Parafrasando il famoso coach Vince Lombardi che soleva dire “Non è la pratica che ci rende perfetti, solo la pratica perfetta ci rende perfetti”, anche noi potremmo affermare che “Non è fare sport che aiuta l’atleta a sviluppare un buon autocontrollo, solo fare sport ben seguiti, con chi dimostra di possedere la competenza giusta per guidarci, può aiutarci nell’assumere la guida di noi stessi”.

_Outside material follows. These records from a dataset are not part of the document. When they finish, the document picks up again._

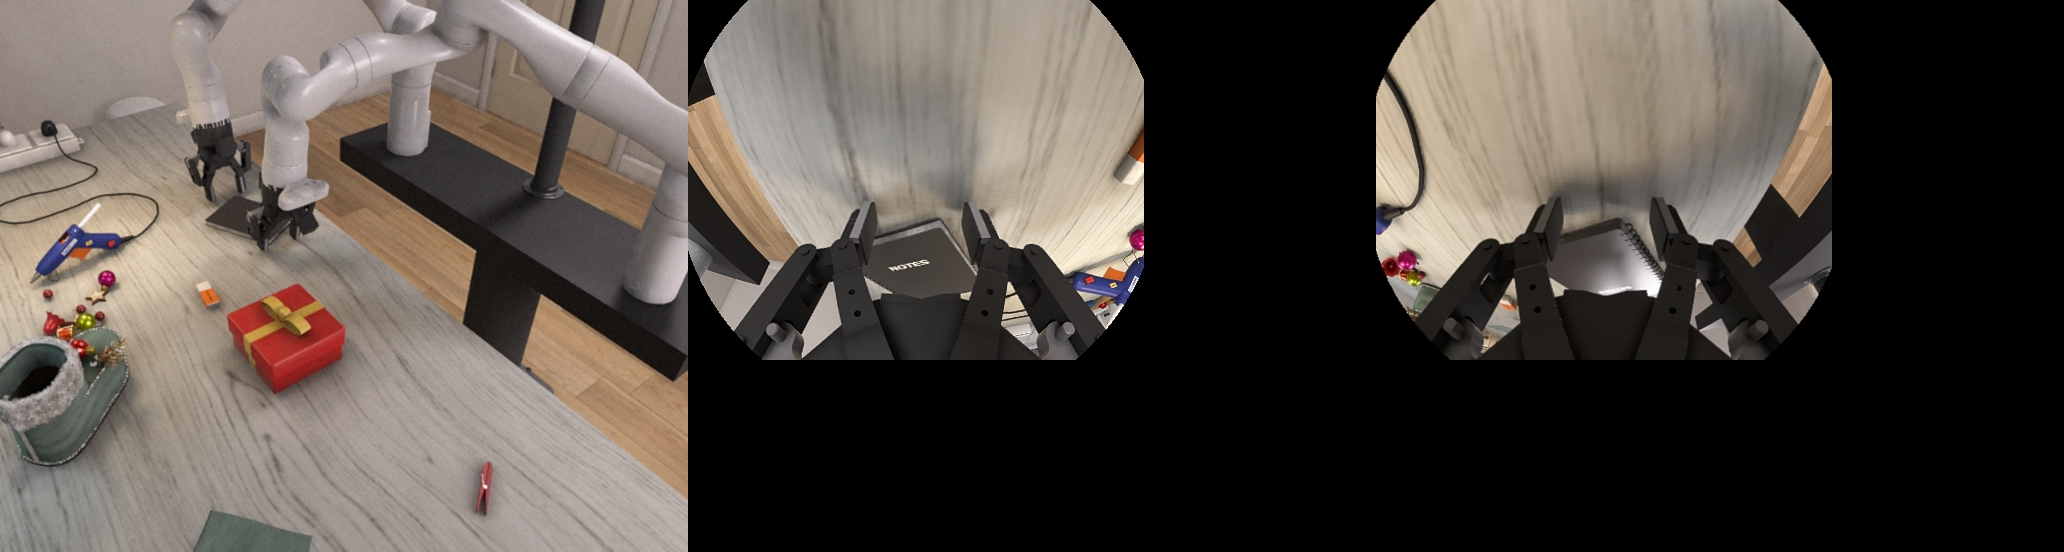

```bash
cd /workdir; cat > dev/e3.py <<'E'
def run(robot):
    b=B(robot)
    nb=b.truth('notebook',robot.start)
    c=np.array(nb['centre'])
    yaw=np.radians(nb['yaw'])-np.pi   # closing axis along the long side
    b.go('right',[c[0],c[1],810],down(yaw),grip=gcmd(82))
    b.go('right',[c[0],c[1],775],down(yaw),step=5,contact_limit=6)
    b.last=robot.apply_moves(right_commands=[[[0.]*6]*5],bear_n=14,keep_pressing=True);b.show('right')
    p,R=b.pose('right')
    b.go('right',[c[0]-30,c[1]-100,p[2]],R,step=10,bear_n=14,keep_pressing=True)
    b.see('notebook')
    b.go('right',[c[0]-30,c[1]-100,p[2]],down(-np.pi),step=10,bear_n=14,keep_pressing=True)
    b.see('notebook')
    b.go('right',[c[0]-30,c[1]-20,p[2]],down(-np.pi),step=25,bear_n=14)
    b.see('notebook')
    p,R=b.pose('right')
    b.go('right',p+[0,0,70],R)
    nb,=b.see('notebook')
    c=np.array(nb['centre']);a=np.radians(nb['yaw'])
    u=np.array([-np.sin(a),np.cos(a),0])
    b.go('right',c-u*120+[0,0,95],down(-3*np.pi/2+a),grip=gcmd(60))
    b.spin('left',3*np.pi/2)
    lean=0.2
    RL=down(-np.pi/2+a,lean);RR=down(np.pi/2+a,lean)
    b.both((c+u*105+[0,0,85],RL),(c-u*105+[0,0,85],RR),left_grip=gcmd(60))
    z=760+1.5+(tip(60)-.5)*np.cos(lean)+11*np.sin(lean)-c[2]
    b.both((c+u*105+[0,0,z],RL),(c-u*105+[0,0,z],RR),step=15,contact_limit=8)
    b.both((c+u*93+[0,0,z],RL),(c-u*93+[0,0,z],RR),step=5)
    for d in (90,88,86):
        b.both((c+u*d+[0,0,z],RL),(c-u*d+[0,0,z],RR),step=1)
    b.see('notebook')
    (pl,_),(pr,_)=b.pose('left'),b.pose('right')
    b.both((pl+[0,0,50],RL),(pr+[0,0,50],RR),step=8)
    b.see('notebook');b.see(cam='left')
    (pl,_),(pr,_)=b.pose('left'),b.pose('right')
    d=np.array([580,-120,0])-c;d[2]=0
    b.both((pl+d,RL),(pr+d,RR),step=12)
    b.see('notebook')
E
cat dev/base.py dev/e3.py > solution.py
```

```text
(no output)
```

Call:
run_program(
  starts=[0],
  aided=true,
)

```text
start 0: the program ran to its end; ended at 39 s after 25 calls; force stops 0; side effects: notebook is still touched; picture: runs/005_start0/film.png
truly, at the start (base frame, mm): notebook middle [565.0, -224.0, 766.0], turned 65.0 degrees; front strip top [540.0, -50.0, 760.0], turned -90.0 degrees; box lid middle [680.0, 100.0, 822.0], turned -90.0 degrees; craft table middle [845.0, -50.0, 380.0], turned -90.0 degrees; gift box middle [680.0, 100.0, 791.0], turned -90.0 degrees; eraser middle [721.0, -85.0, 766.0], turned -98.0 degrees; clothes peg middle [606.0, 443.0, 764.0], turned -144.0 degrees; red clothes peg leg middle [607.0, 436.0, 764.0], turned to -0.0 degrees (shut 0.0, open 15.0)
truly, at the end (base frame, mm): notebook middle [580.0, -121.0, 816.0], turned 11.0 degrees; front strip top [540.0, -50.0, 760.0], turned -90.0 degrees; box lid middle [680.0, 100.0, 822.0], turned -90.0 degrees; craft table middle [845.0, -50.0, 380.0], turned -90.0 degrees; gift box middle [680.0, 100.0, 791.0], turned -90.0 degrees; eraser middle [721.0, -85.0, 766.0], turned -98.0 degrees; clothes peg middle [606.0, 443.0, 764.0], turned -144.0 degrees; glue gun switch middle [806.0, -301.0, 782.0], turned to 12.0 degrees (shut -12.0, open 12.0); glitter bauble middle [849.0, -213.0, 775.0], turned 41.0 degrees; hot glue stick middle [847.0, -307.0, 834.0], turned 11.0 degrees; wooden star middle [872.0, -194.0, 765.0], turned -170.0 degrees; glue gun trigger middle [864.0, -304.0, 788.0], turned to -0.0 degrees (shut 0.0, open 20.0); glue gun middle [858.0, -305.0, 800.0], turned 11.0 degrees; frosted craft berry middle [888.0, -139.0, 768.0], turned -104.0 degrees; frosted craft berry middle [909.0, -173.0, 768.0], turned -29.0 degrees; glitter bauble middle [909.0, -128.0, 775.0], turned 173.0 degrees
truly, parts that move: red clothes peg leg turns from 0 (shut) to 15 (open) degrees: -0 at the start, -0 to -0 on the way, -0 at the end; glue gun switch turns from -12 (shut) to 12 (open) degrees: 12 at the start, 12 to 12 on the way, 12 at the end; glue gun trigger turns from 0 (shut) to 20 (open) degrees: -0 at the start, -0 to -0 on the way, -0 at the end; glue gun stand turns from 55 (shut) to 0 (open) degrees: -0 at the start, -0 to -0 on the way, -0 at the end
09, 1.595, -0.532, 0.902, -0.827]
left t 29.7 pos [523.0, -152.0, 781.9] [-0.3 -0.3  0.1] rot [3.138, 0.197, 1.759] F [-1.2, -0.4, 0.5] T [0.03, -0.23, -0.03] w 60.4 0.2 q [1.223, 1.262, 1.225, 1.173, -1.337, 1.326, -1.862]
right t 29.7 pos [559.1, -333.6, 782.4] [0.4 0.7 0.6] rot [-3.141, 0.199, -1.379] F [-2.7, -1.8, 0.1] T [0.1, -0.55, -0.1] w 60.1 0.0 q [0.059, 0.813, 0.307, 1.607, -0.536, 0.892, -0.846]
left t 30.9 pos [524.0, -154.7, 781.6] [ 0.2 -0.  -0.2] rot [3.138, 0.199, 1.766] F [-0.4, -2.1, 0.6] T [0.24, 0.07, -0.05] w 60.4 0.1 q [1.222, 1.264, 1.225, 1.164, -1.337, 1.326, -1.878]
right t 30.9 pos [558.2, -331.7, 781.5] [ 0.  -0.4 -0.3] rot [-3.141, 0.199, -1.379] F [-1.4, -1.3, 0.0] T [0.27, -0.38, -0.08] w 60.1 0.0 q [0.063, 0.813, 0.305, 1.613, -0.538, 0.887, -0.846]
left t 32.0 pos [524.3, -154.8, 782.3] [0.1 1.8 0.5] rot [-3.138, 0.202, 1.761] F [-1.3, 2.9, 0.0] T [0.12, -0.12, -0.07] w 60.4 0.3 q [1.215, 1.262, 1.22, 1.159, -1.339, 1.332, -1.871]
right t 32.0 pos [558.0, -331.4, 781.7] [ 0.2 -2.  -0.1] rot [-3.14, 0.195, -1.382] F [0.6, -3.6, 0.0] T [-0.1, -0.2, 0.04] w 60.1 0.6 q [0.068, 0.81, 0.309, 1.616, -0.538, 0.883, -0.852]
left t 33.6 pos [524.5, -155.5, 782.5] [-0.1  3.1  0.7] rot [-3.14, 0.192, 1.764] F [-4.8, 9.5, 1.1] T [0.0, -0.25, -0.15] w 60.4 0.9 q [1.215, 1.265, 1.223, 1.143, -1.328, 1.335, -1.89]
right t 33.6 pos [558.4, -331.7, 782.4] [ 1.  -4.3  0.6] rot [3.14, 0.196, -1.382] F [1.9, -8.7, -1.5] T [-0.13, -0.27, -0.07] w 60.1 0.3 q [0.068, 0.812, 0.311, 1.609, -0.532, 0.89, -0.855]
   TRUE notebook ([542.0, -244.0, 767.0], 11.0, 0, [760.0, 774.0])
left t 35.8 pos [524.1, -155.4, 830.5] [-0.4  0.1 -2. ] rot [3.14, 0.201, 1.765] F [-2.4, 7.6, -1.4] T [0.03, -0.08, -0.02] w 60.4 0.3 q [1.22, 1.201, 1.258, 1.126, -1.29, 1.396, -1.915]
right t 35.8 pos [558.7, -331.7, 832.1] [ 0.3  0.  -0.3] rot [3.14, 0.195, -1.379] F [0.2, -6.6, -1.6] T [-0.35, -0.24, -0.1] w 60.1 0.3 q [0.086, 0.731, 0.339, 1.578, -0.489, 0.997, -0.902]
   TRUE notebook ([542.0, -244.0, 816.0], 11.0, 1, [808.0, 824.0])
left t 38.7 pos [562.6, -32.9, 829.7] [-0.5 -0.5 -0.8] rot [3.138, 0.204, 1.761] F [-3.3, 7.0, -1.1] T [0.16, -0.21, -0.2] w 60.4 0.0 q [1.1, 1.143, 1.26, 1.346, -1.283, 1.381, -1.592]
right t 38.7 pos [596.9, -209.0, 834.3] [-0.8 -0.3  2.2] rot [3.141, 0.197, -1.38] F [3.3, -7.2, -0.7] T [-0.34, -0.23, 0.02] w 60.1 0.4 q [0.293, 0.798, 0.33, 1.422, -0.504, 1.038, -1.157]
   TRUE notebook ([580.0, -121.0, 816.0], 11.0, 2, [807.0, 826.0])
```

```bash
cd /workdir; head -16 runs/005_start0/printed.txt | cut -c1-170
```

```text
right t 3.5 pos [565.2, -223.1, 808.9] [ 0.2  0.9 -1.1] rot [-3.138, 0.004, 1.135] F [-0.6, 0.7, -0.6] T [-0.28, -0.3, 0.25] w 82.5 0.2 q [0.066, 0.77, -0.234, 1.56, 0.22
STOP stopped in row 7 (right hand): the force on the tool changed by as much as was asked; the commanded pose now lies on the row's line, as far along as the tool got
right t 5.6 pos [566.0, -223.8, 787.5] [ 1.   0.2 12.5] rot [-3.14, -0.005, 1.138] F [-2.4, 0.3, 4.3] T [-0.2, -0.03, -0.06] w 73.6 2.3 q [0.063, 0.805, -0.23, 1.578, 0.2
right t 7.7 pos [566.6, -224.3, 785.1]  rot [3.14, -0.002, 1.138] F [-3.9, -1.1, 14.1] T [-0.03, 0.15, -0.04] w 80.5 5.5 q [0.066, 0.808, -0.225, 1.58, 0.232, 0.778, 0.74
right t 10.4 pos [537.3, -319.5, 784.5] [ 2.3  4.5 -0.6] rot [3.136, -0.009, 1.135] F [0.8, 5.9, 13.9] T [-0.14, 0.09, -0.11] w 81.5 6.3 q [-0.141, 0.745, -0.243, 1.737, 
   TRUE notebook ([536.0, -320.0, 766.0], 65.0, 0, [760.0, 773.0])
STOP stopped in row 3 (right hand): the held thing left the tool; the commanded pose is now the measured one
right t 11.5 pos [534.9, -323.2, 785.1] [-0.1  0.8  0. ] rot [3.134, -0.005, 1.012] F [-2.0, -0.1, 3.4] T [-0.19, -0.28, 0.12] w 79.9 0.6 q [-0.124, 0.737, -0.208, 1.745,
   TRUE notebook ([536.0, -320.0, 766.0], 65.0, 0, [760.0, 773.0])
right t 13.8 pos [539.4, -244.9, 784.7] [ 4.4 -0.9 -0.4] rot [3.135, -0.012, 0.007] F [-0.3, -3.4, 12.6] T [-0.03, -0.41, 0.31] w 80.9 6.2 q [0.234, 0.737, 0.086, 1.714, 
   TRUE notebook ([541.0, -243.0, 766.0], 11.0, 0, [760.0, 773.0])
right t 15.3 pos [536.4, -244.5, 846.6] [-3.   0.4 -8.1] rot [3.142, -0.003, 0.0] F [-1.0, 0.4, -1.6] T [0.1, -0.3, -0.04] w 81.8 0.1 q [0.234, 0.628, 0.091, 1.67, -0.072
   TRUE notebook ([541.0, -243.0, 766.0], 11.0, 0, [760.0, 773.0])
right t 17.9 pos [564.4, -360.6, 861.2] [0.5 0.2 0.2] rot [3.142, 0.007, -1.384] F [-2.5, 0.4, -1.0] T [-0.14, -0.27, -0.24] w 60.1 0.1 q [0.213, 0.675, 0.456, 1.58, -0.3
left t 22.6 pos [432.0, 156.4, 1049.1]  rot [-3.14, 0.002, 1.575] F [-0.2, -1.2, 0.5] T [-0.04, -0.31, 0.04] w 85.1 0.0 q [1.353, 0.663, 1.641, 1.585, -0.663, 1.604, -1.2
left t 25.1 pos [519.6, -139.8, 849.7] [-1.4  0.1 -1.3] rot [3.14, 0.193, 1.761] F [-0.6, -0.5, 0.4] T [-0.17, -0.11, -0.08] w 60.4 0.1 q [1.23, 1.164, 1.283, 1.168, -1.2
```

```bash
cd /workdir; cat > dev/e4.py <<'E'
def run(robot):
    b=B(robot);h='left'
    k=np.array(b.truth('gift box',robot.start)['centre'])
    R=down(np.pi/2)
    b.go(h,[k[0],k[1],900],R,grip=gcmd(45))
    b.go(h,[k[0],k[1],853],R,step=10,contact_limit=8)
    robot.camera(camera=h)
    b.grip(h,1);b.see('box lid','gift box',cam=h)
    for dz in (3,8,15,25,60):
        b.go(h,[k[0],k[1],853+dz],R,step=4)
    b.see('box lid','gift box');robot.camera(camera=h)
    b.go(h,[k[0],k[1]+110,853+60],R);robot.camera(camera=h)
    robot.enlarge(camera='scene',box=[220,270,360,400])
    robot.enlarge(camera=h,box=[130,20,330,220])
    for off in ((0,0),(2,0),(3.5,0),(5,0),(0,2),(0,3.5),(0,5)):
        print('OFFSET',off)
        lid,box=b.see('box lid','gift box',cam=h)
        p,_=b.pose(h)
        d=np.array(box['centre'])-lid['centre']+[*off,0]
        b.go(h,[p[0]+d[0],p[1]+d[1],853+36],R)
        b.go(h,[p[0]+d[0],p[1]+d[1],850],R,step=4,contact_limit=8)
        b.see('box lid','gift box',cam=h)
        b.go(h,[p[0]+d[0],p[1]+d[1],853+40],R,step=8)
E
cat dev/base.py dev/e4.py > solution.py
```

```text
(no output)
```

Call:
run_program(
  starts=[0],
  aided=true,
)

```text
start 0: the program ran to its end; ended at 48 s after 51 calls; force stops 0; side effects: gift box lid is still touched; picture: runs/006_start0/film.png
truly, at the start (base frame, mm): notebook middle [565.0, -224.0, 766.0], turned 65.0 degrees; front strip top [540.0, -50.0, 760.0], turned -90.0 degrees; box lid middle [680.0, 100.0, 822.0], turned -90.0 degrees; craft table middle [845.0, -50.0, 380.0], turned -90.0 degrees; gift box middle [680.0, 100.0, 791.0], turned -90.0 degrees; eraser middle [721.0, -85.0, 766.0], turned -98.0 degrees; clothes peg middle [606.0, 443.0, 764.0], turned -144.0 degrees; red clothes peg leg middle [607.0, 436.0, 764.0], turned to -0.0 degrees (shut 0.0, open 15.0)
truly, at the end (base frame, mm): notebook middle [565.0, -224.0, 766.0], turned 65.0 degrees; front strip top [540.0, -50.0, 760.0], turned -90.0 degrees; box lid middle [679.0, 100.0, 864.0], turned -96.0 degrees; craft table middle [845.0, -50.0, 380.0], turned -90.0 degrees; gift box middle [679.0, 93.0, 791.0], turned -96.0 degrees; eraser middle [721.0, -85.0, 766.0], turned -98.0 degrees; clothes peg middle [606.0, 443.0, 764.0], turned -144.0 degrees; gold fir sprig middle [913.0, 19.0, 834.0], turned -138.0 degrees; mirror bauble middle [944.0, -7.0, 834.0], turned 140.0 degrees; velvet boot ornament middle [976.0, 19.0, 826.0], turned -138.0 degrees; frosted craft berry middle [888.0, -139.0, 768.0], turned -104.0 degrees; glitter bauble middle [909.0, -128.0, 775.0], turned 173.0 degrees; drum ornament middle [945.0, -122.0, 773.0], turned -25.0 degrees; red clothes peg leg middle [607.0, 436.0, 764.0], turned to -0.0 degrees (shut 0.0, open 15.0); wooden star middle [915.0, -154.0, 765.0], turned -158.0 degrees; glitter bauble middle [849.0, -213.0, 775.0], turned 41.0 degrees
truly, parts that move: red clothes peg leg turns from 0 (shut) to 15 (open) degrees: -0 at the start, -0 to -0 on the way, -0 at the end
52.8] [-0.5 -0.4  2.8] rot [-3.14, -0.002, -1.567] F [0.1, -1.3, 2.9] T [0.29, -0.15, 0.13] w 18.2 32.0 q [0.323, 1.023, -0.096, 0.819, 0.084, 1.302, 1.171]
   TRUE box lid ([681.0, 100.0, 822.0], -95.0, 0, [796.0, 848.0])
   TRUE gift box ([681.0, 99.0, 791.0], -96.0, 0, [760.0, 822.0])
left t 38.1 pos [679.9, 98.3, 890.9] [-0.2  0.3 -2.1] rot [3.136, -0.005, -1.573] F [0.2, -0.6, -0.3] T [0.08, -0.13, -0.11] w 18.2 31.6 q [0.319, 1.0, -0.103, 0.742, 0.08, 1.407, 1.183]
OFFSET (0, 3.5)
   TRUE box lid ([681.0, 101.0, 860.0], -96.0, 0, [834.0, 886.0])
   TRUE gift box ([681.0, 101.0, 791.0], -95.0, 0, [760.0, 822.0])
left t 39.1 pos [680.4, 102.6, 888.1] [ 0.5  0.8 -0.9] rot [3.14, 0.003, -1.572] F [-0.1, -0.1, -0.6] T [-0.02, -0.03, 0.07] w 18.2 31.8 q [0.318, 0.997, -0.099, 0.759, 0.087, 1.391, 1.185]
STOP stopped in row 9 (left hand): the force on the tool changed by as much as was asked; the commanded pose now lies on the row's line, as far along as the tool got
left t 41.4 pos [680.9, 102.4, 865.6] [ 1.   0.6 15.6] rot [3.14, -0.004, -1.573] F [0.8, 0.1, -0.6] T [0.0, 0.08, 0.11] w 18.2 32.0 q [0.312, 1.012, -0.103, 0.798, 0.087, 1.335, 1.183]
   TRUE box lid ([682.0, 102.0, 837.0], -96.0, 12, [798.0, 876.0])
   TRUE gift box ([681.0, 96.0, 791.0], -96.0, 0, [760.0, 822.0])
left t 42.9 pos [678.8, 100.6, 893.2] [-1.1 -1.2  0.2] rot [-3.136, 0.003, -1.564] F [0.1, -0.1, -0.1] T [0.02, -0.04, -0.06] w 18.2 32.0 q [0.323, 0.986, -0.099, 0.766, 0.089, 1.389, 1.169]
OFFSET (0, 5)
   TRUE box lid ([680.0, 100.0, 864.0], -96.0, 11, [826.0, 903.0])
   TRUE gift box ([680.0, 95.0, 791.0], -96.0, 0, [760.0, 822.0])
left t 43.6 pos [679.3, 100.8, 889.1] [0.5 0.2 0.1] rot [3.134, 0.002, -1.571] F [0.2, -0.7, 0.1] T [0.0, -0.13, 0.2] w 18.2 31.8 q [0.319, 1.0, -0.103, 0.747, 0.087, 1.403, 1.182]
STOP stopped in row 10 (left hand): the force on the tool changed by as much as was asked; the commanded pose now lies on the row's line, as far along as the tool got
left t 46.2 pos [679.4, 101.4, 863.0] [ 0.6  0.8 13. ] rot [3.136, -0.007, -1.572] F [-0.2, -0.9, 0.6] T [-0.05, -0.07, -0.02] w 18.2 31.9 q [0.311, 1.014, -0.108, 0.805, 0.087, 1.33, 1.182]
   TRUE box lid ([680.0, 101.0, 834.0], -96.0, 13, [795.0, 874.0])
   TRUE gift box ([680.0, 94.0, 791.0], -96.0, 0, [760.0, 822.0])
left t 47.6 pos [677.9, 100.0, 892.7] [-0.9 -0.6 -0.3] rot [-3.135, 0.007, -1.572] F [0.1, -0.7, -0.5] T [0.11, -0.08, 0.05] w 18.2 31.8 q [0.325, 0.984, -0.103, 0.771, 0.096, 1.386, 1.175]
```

Molti testi sono stati scritti su come gestire una squadra, motivare un gruppo e un singolo, pochi sulle strategie per far emergere il potenziale nascosto dietro alle difficoltà di autocontrollo che limitano uno sportivo. Si pensa sempre che sia il bambino, il ragazzo, il giovane atleta a dover lavorare su se stesso, questo è vero, ma il problema è che solo un insegnante preparato, un allenatore competente, uno psicologo che ha deciso di dedicarsi alla sua passione per lo sport, sono in grado di “vedere oltre” le difficoltà, di scorgere una ragione per lavorare su alcuni comportamenti inadeguati per far emergere le potenzialità nascoste, o meglio frenate. Insieme al Cento Sportivo Italiano, comitato di Milano, abbiamo costruito un percorso formativo rivolto a coloro che, a vario titolo, si trovano ad operare a contatto con giovani sportivi, dilettanti o professionisti, che presentino difficoltà del comportamento. Il corso ha come obiettivi trasmettere strategie operative per aiutare insegnanti, allenatori, coach e non solo, a gestire gruppi all’interno dei quali siano presenti bambini/ragazzi con comportamenti sfidanti, oppositivi. La struttura del corso prevede lezioni teoriche e laboratori pratici che verranno realizzati nel corso di quattro weekend a partire da fine febbraio e fino a settembre 2020. I docenti sono tra i maggiori esperti di comportamenti sfidanti e oppositivi in ambito nazionale e, contemporaneamente, portatori di esperienze e progetti significativi nell’ambito sportivo. Il corso darà la possibilità di vivere una breve esperienza di tirocinio all’interno di importanti realtà interessate a investire nella formazione di risorse in grado di gestire situazioni complesse.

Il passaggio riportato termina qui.